The waitress looked closely, but shook her head. “Sorry,” she said. “So many people come and go here, what with the ferry terminal. Unless she’s a local, she wouldn’t make much of an impression.”
“She might be living in town,” Ariane said.
The waitress shook her head. “Sorry,” she said again. Then her eyes slid past Ariane and her smile brightened. “Table for three?” she said to the man and woman and young girl who had just come in.
Ariane tucked the photo back into her backpack pocket and slunk outside into the cold mist. Strike one, she thought, but even if she got three strikes in a row, she wouldn’t give up. Her mom had been in Horseshoe Bay. Someone must have seen her, have some idea of where she had gone. They had to. It couldn’t be a dead end. It couldn’t.

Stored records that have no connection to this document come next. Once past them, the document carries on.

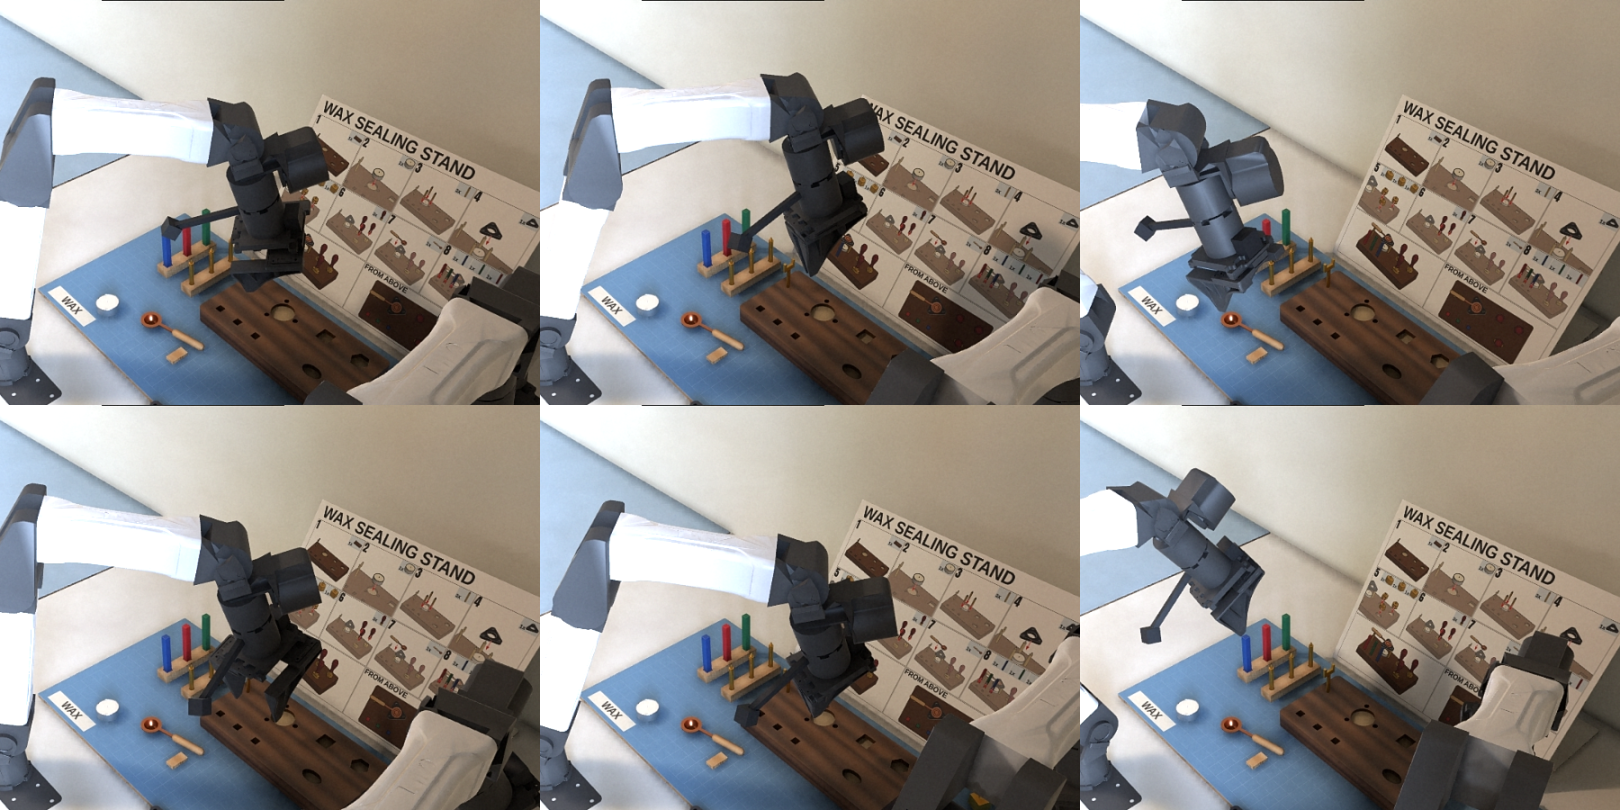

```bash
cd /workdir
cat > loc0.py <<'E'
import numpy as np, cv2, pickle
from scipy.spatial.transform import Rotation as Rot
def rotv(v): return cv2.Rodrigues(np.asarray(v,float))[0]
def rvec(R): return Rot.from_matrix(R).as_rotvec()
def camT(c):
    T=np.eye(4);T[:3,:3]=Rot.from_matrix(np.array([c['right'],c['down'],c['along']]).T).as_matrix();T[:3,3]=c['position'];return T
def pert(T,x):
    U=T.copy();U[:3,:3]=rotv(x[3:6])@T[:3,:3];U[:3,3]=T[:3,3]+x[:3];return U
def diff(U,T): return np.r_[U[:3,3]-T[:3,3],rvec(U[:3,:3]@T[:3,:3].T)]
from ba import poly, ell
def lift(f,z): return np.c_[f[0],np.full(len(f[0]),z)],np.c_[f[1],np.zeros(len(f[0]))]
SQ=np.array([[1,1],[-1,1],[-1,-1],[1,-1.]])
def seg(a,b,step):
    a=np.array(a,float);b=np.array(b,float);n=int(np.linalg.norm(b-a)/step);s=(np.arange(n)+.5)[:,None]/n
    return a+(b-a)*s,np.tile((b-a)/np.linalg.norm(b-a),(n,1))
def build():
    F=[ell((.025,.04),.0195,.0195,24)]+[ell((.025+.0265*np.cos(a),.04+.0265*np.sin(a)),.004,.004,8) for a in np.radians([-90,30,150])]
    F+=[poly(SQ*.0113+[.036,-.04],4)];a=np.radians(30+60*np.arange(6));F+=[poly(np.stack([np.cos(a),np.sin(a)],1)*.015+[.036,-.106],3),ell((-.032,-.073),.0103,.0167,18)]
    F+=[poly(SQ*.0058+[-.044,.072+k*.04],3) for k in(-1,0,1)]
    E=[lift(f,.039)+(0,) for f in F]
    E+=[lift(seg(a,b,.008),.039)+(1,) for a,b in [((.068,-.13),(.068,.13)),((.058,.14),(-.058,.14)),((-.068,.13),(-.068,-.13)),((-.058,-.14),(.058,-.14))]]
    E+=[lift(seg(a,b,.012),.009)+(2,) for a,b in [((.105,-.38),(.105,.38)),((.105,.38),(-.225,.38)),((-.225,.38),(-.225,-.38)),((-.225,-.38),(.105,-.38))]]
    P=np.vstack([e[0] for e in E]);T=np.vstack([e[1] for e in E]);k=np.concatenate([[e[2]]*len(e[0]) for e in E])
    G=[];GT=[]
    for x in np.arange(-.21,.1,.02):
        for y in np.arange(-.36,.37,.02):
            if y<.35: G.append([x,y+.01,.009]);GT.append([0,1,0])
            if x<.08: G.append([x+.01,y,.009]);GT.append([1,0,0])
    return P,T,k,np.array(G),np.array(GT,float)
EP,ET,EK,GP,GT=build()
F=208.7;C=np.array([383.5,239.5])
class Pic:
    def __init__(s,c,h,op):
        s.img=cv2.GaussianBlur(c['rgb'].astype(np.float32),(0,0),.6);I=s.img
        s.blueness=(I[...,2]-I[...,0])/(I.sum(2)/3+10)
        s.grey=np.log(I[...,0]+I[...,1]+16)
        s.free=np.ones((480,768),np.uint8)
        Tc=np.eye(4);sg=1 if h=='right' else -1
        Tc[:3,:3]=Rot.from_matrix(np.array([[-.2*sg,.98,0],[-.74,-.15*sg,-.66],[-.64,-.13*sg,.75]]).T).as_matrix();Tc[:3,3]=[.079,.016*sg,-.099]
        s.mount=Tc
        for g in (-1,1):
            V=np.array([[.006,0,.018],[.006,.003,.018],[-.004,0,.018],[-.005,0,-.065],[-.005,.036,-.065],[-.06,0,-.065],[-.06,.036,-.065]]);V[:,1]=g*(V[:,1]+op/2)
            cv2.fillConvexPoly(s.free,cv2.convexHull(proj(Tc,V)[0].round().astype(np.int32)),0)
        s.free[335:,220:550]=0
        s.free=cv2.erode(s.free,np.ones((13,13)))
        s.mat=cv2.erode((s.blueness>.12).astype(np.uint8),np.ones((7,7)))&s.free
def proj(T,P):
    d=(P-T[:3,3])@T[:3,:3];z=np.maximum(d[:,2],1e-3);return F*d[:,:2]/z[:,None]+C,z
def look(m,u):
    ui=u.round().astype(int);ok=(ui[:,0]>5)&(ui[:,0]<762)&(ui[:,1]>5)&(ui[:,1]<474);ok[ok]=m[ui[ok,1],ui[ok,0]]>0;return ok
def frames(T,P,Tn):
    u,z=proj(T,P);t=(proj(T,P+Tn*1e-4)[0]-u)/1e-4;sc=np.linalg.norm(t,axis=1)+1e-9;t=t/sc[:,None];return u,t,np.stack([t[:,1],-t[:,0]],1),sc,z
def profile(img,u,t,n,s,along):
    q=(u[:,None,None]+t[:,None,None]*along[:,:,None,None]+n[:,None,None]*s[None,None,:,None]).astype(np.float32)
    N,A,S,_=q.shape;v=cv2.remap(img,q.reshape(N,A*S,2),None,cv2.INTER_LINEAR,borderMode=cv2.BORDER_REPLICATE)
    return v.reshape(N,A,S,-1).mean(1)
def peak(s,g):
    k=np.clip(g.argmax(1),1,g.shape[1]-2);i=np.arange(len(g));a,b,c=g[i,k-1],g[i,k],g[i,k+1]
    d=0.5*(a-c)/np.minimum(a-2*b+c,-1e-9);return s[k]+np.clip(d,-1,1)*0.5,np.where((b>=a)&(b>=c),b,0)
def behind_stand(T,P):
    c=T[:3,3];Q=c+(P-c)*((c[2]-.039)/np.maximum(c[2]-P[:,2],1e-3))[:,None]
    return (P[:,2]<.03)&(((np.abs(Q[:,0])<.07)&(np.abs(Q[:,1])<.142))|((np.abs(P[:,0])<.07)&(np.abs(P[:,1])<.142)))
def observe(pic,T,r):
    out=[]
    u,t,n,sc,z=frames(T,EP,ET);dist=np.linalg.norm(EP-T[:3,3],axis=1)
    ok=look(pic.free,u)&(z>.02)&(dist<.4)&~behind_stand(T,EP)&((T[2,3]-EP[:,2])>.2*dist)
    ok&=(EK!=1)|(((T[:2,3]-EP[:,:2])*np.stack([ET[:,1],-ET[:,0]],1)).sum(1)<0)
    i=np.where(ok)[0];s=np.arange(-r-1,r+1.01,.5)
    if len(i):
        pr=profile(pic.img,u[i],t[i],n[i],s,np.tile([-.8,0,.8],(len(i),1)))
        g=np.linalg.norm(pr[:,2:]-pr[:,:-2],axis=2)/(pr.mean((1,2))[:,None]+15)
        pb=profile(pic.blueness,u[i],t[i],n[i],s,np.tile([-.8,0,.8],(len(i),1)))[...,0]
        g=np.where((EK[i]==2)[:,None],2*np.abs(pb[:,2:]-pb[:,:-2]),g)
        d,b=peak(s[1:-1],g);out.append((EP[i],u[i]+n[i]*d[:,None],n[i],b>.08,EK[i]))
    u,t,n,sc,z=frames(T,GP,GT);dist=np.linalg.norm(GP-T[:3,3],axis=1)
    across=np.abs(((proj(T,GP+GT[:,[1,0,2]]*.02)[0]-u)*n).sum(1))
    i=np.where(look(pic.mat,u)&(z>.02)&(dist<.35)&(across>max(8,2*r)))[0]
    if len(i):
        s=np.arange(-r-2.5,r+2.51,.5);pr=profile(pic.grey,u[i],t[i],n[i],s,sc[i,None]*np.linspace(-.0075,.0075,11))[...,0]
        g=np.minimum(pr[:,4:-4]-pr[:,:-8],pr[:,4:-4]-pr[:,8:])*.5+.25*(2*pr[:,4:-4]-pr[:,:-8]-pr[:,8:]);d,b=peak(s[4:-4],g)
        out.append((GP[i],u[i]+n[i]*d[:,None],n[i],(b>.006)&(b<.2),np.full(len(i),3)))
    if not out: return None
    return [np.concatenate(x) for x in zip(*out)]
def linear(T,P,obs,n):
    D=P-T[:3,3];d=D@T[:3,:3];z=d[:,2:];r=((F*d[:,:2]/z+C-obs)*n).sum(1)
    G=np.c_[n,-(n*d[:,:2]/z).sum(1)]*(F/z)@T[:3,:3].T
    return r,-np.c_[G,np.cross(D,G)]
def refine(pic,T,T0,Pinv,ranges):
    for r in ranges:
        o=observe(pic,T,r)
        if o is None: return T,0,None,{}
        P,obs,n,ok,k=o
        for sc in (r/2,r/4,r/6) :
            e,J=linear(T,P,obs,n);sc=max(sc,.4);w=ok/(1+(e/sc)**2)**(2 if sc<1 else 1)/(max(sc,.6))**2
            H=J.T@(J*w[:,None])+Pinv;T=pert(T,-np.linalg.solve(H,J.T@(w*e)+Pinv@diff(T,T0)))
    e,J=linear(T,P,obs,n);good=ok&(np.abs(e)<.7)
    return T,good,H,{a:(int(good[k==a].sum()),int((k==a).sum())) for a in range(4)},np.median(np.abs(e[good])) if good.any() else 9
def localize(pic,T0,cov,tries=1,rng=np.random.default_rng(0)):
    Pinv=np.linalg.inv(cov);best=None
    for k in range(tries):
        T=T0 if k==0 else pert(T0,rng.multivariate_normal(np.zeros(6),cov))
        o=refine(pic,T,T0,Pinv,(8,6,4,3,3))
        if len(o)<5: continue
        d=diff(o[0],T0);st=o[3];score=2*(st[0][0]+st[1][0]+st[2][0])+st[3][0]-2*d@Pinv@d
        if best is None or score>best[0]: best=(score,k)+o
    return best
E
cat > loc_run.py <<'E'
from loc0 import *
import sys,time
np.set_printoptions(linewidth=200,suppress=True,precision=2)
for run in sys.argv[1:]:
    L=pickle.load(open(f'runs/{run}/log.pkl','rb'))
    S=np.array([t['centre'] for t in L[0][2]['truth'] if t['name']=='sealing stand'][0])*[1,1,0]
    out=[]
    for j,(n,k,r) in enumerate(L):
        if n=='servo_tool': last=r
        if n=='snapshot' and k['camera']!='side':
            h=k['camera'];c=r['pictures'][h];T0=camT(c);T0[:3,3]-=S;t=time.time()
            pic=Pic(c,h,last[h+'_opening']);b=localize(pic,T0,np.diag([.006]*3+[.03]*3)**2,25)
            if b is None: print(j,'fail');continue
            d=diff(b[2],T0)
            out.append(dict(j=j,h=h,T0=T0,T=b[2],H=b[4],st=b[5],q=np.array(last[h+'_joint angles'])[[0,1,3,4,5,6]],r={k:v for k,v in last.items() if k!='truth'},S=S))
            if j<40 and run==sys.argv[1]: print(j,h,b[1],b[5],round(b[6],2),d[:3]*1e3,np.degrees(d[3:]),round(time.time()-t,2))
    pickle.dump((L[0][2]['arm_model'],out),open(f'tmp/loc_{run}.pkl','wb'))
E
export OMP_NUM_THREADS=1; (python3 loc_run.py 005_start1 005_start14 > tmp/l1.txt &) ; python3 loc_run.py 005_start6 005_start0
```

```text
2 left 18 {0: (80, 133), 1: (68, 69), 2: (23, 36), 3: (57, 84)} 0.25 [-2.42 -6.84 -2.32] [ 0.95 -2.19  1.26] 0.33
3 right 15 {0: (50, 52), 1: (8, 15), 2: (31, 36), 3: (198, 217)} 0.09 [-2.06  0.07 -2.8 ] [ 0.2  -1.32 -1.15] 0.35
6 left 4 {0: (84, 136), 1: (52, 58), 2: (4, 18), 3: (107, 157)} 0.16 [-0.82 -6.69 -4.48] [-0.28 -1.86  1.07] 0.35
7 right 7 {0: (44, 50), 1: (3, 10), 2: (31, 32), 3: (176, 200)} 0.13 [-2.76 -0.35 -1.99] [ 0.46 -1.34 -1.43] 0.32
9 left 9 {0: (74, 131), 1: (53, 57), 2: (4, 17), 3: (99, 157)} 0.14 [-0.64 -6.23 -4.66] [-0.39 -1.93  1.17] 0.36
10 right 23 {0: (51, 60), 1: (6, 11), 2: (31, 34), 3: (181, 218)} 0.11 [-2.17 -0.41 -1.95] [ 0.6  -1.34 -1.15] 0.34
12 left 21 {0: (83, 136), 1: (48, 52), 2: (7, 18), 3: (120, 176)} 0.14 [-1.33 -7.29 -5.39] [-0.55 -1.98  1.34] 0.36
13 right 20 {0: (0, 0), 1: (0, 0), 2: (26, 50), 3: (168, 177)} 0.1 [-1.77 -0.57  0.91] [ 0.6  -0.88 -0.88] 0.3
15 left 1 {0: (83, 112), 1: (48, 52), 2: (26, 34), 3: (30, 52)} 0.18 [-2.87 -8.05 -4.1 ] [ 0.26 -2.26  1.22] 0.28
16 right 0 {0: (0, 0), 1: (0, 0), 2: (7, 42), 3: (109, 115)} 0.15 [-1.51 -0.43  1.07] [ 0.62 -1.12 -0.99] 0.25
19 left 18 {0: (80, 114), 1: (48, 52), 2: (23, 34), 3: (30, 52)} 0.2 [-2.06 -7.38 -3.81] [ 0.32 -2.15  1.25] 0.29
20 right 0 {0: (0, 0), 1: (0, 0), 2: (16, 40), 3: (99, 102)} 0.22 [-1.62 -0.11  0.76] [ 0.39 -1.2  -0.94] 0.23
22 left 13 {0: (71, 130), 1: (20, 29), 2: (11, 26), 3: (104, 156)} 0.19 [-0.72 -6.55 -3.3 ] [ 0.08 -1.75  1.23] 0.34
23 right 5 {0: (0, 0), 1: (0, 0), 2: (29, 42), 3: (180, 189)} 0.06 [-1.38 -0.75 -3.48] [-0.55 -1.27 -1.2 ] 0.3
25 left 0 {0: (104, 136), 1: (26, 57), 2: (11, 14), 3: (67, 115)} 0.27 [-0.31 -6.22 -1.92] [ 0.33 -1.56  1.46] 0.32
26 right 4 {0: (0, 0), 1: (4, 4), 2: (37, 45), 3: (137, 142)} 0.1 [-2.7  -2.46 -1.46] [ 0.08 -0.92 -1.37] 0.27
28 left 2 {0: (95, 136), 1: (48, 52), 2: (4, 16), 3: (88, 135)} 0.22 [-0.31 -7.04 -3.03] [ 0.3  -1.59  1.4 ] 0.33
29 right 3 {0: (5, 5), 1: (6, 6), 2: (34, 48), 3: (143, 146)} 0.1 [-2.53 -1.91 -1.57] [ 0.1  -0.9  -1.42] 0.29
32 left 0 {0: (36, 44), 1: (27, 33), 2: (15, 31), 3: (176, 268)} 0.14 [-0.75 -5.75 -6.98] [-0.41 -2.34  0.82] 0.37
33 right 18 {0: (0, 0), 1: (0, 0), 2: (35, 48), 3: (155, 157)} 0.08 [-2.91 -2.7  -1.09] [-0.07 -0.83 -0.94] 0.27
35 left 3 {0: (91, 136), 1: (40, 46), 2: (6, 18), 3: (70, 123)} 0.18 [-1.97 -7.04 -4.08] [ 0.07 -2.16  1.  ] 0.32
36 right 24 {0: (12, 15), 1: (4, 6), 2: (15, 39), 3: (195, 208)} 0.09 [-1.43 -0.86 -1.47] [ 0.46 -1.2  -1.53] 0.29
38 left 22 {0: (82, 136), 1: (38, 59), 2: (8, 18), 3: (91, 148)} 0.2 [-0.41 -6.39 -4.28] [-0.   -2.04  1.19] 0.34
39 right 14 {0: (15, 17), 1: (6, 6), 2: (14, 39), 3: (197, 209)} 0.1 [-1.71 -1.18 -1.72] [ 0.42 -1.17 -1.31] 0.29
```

Except, of course, no matter how fervently she wished otherwise, it could.
But it isn’t yet, she told herself fiercely. She looked up and down Bay Street. There were several restaurants and galleries and other businesses. She’d ask at every one. And then she’d go up a block and ask again. She’d ask until she ran out of places to ask. She wouldn’t give up.
Someone in Horseshoe Bay had seen her mom, and Ariane wasn’t leaving until she found that person.
She turned left and began her quest.
<•>
The Horseshoe Bay Motel, its name emblazoned on a red awning in faux-Celtic letters, proved to be an old-fashioned two-storey motel with the room doors opening directly to the outside. Wally entered the small lobby, decorated with antique-looking furniture and West Coast-flavoured artwork. A rotund middle-aged woman sat behind the desk, reading the Vancouver Sun. She looked up as he came in and gave him a friendly smile. “Can I help you?”